March 30 (Bloomberg) -- Mexico’s peso posted its best quarter on record as the currency benefits from an improving outlook for the U.S. economy, the chief destination for the Latin American country’s exports.
The peso surged 8.8 percent this quarter to 12.8107 per U.S. dollar as of 3 p.m. in Mexico City, erasing most of last year’s 11.4 percent slide and outperforming all other major currencies. It declined 0.1 percent today. The quarterly advance is the most since the government reset the peso in 1993.
With stronger growth in the U.S. economy, “it seems like Mexico is in a sweet spot” as the peso outperforms emerging-market peers, said Flavia Cattan-Naslausky, a local markets strategist at RBS Securities Inc. in Stamford, Connecticut. Consumer spending in the U.S., which buys 80 percent of Mexico’s exports, rose in February by the most in seven months, Commerce Department figures showed today.
“For that greater alignment with the U.S., Mexico stands to benefit the most and to outperform emerging markets in the context of a stronger dollar,” Cattan-Naslausky said in a telephone interview. “One of the reasons that the currency is performing well is that Mexico remains balanced in terms of inflation growth.”
Mexico’s central bank directors were unanimous in their decision announced March 16 to keep the benchmark interest rate unchanged at a record-low 4.5 percent, according to the minutes of the meeting published today. A majority of the five members of the board of policy makers said inflationary risks in Mexico have declined, according to the minutes.
Annual inflation eased to 3.87 percent last month after breaching the 4 percent upper limit of the central bank’s target range in January.
Most of the central bank board members agreed that “if current favorable conditions in the inflation outlook are consolidated, it may be advisable to adjust to the downside the reference interest rate,” according to the minutes.
The minutes show that a majority of the members “would like to cut rates, but the conditions are not there yet,” Pedro Tuesta, a Washington-based Latin America economist at 4Cast Inc, said by phone. An appreciation of the peso to 12 per U.S. dollar or an additional round of economic stimulus from U.S. policy makers will likely prompt Banco de Mexico to lower rates, Tuesta said.
U.S. consumer confidence rose to a one-year high in March while jobless claims fell to the lowest since February 2008, helping fuel demand for Mexican goods that lifted its exports to a record in the first two months of the year.
The expansion in the world’s biggest economy will quicken to 2.2 percent this year from 1.7 percent in 2011, according to the median estimate of 72 analysts surveyed by Bloomberg.
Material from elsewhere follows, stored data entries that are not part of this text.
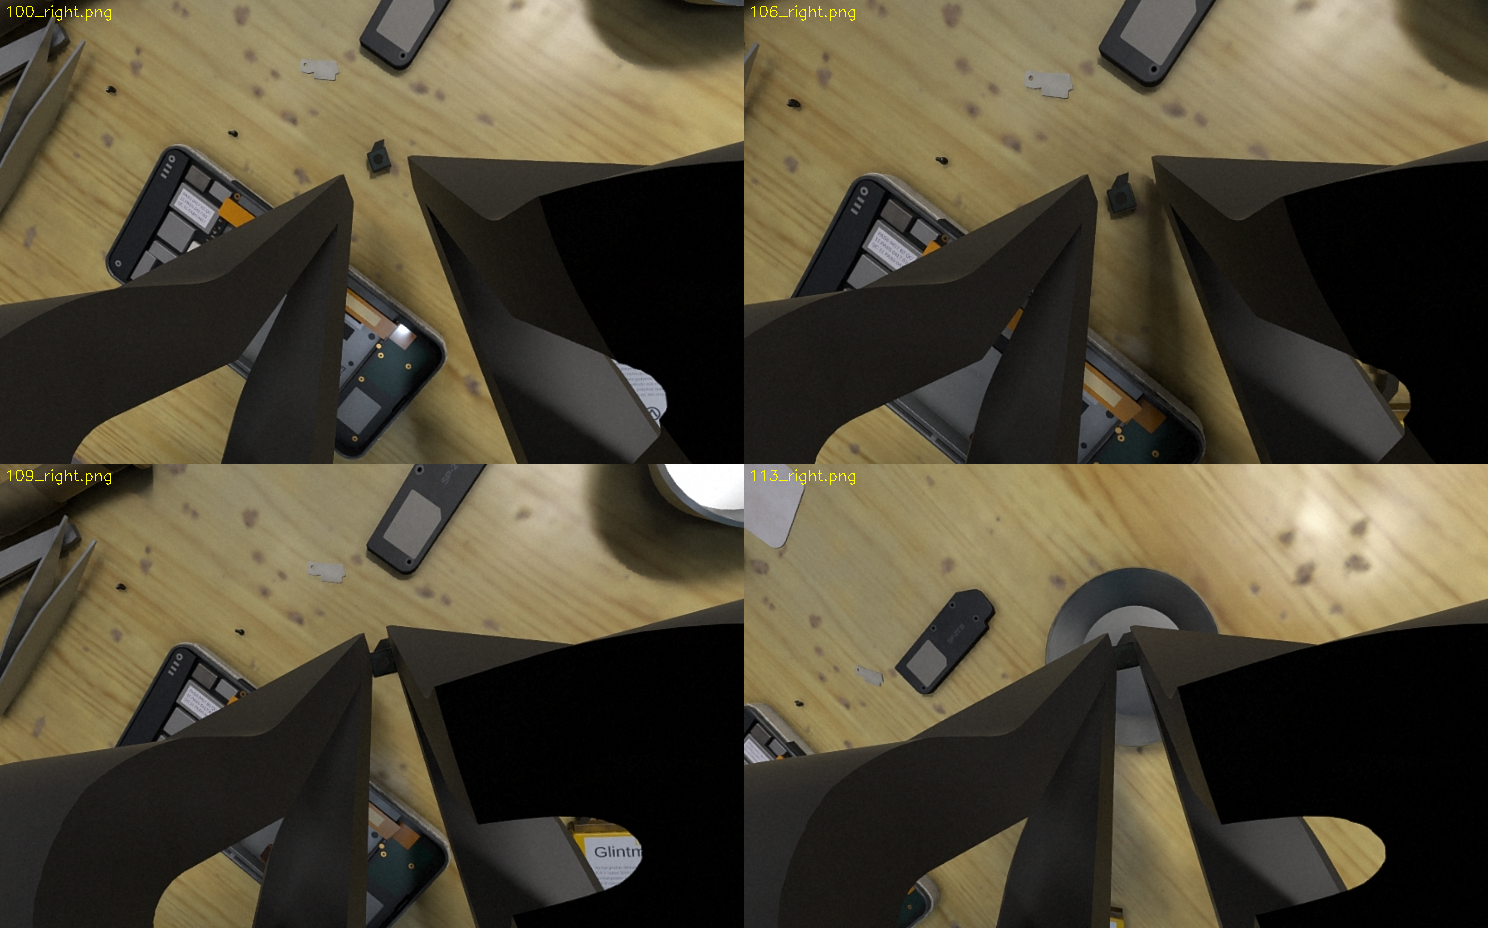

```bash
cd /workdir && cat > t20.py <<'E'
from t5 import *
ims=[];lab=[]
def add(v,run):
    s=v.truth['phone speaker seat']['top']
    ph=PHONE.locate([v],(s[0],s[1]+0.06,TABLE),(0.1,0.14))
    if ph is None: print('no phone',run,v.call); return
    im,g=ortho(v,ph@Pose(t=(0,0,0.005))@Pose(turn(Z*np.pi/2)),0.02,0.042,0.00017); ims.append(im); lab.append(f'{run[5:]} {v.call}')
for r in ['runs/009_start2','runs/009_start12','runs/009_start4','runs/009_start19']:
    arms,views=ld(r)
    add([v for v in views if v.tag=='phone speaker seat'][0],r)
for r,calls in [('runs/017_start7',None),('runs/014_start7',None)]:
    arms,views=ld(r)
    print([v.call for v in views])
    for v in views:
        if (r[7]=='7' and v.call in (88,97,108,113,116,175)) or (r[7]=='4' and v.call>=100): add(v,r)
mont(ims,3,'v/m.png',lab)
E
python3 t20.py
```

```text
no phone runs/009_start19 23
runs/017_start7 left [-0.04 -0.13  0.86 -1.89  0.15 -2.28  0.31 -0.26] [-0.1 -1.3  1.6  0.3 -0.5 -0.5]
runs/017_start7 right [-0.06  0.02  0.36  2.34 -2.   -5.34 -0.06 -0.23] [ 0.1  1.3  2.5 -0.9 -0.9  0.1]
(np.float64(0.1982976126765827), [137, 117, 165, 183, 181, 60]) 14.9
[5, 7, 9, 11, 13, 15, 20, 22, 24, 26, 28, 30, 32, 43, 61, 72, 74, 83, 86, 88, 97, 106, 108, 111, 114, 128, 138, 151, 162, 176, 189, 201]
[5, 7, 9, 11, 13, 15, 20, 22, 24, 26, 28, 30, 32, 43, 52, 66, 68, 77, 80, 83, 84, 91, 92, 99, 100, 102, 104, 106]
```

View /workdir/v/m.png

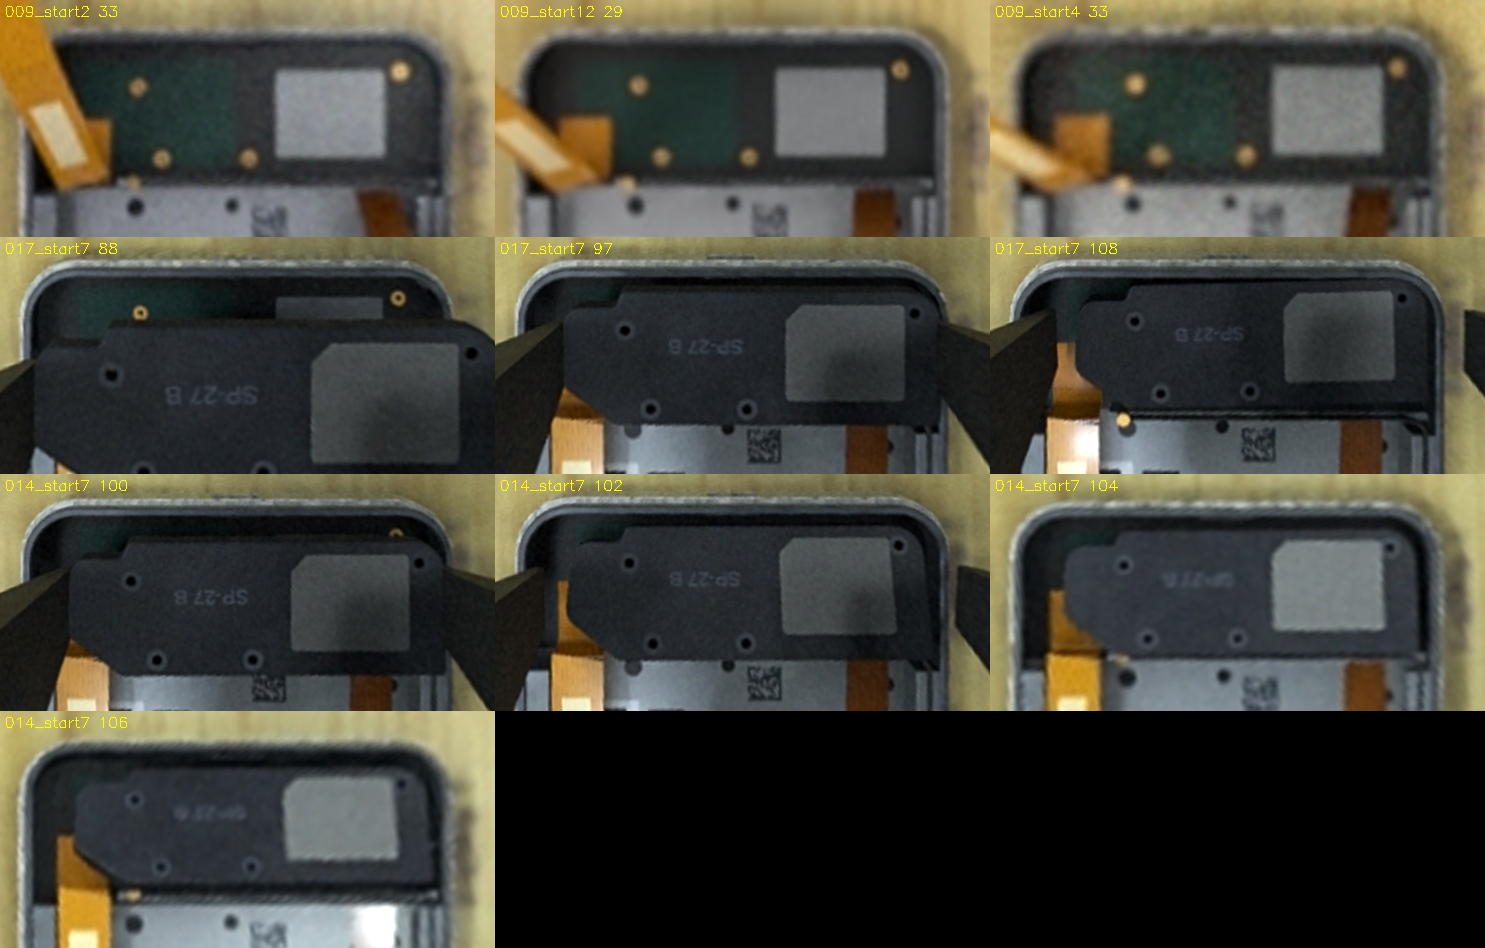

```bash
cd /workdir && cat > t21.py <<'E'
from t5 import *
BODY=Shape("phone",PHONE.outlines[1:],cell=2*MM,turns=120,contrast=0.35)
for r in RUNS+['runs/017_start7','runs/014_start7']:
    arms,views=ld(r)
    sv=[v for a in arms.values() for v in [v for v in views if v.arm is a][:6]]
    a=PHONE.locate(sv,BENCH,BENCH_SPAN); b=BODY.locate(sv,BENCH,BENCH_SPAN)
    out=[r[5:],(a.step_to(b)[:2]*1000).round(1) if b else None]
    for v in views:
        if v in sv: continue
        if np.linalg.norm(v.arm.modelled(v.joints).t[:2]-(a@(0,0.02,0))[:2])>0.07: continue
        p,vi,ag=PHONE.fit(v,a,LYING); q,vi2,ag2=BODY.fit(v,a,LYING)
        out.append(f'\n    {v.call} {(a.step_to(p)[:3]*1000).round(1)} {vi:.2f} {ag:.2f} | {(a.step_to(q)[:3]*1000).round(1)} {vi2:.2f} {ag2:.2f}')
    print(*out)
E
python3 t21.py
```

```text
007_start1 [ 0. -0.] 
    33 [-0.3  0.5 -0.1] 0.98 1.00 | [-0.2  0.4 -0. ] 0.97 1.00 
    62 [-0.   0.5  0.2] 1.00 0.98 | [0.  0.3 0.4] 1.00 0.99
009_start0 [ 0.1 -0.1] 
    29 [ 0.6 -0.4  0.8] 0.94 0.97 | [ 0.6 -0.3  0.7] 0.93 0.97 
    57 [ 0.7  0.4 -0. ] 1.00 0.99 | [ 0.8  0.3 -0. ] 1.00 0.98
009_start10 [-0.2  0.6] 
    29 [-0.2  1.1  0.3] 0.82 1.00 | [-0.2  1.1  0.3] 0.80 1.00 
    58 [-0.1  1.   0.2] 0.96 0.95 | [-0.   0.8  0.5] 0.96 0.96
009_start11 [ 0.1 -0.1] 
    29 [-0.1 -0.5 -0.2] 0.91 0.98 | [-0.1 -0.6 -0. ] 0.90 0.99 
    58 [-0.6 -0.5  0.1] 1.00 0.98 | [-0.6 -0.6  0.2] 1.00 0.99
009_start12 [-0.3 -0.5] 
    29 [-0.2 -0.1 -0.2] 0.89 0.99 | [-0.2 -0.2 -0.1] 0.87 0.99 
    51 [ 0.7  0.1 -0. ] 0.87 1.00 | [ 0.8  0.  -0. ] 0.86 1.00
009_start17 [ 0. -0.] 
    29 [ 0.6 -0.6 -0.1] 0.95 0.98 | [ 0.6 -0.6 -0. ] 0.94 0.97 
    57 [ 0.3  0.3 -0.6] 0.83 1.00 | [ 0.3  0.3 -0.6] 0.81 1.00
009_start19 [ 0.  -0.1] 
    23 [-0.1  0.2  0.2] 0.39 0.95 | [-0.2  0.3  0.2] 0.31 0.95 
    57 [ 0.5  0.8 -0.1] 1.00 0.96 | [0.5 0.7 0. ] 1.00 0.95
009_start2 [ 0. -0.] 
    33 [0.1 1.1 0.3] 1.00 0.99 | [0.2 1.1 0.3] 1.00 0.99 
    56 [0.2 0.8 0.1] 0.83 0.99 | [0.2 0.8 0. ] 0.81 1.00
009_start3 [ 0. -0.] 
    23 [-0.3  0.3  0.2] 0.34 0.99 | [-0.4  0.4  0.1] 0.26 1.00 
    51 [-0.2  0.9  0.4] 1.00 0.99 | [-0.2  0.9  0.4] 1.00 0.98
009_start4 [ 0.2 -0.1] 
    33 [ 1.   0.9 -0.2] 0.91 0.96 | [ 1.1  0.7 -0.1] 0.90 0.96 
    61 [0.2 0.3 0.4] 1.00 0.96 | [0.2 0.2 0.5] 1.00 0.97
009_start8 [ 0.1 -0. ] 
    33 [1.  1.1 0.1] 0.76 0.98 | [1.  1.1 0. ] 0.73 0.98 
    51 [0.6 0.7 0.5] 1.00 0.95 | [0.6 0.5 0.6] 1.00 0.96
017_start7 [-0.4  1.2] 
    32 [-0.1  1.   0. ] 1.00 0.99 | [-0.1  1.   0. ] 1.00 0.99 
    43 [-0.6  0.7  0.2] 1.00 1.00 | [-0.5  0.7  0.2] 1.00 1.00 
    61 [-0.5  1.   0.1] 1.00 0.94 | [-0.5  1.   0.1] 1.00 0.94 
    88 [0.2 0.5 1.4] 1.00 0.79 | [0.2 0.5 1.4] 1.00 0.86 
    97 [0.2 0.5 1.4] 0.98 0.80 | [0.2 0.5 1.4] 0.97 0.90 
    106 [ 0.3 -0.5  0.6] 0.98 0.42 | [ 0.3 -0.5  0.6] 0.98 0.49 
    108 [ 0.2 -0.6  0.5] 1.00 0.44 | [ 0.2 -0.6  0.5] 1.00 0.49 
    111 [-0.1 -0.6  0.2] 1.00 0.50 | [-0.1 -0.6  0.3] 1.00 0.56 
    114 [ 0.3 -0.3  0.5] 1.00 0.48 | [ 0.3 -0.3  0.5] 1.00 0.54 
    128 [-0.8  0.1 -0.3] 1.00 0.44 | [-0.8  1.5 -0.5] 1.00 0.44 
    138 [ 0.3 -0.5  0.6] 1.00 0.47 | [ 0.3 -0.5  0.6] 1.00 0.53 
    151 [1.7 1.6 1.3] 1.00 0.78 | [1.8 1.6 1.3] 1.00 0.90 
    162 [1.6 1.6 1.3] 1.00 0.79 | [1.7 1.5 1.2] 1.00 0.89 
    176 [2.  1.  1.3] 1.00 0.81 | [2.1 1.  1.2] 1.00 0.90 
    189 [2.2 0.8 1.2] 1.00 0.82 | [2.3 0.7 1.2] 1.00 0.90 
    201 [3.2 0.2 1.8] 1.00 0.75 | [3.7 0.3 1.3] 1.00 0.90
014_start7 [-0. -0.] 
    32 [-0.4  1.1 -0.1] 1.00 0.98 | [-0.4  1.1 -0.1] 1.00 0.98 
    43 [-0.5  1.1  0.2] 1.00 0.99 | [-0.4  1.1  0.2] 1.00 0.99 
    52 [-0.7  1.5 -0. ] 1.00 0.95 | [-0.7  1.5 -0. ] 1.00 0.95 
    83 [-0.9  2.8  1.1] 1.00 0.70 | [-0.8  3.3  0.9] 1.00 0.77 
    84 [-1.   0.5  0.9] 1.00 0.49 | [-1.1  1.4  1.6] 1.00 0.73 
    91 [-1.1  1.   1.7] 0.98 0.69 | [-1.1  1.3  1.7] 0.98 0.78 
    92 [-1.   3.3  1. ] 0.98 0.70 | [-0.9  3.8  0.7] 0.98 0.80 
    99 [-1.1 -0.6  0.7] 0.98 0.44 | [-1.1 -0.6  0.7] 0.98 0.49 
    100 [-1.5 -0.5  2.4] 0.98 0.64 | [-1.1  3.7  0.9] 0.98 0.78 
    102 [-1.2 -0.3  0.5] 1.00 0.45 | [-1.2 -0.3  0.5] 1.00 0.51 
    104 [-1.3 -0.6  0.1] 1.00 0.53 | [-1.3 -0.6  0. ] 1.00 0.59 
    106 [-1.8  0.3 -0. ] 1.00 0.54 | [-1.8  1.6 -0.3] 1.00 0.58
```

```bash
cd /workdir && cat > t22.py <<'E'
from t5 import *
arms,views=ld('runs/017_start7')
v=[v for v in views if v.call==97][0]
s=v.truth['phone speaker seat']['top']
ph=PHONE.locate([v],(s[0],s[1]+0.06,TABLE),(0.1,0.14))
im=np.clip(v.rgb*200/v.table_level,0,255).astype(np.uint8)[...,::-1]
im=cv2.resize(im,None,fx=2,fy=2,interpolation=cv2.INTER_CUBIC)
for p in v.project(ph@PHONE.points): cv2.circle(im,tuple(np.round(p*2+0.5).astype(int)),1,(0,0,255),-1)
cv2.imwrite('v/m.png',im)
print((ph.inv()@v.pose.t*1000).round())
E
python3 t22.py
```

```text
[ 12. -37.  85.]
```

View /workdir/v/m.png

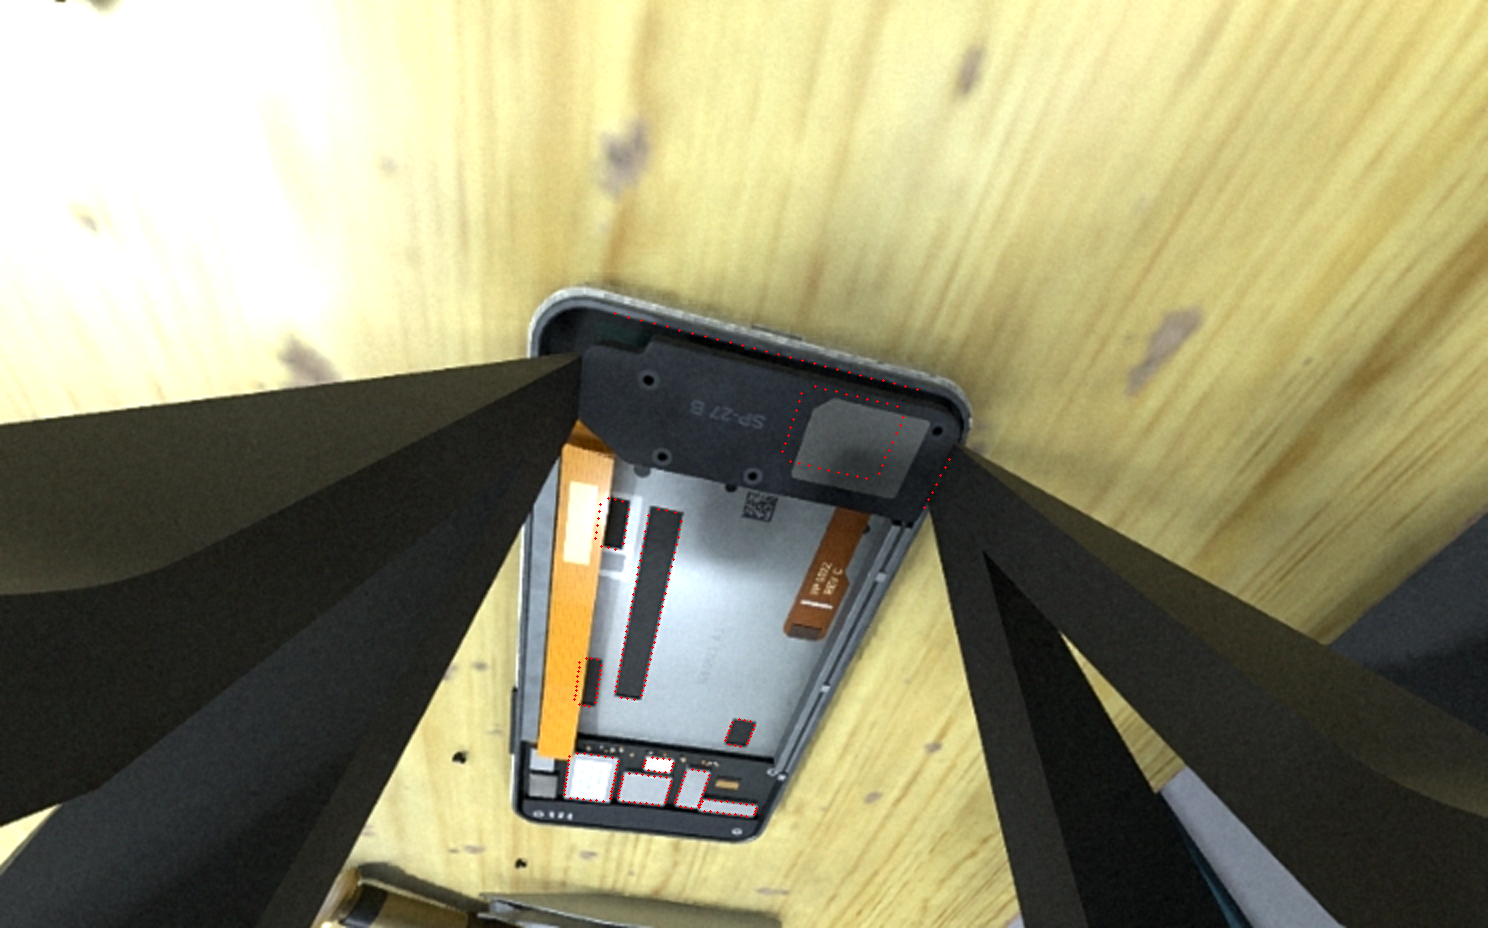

Mexico’s economy may grow as much as 4 percent after expanding 3.9 percent in 2011, Banco de Mexico Governor Agustin Carstens said March 23 during an interview in Mexico City.
Yields on Mexican inflation-linked peso bonds maturing in December 2013 fell the most in three weeks, dropping three basis points to 1.71 percent, according to data compiled by Bloomberg.
The securities tied to consumer-price increases may be rallying as investors bet that a cut in the reference rate could lead to faster inflation in the future, according to Tuesta.
The yield on peso-denominated debt due in 2024 fell two basis points, or 0.02 percentage point, to 6.47 percent, according to data compiled by Bloomberg. The price rose 0.24 centavo to 130.53 centavos per peso.